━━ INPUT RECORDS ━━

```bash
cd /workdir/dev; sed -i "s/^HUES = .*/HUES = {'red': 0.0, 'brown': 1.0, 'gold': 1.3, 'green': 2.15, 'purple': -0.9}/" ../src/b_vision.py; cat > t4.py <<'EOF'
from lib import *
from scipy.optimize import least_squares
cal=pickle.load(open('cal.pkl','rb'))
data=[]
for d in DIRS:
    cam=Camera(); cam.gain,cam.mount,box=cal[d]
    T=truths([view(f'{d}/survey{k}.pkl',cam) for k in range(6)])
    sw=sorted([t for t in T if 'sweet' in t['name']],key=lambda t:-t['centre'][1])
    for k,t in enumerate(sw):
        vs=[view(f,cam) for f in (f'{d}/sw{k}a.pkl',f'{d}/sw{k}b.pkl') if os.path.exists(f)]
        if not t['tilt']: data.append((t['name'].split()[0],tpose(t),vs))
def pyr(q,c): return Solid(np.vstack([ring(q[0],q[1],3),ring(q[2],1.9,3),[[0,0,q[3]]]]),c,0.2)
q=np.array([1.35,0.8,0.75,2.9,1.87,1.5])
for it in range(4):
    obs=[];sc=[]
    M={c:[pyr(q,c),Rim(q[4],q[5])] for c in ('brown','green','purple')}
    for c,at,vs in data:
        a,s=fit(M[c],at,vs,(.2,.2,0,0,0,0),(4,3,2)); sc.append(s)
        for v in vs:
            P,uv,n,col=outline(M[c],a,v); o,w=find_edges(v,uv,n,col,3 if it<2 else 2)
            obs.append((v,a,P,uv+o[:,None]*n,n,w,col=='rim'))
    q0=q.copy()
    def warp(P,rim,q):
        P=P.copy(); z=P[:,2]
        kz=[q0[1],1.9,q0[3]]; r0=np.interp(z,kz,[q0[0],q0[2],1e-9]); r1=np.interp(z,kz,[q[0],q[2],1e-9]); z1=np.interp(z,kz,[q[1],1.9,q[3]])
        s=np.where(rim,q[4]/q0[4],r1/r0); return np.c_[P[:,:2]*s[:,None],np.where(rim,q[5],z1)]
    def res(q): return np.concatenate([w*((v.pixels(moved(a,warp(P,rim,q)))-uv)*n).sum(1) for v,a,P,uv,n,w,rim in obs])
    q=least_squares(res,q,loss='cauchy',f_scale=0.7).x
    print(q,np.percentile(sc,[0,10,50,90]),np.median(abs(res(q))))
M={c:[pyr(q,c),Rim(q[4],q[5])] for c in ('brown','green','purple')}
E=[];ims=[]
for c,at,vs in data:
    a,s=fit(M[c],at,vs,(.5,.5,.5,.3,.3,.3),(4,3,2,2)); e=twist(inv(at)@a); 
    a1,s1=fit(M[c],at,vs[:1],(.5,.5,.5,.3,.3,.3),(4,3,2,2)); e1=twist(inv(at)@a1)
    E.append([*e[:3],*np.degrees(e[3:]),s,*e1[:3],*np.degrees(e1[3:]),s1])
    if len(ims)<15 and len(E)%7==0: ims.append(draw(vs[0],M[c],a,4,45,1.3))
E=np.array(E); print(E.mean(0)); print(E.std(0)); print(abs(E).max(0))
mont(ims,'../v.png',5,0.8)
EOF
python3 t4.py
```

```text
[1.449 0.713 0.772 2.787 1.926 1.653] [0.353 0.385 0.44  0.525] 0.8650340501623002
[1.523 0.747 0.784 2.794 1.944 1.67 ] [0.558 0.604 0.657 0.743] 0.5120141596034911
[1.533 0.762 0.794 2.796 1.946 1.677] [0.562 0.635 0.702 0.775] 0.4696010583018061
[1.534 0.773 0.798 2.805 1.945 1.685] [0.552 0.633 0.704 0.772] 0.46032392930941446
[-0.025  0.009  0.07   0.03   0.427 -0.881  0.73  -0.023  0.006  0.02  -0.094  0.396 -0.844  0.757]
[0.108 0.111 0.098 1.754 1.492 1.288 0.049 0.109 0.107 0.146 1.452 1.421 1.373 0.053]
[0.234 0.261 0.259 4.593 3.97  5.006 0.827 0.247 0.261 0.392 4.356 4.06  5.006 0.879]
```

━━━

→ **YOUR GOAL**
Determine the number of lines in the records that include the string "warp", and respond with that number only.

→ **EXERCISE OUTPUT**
2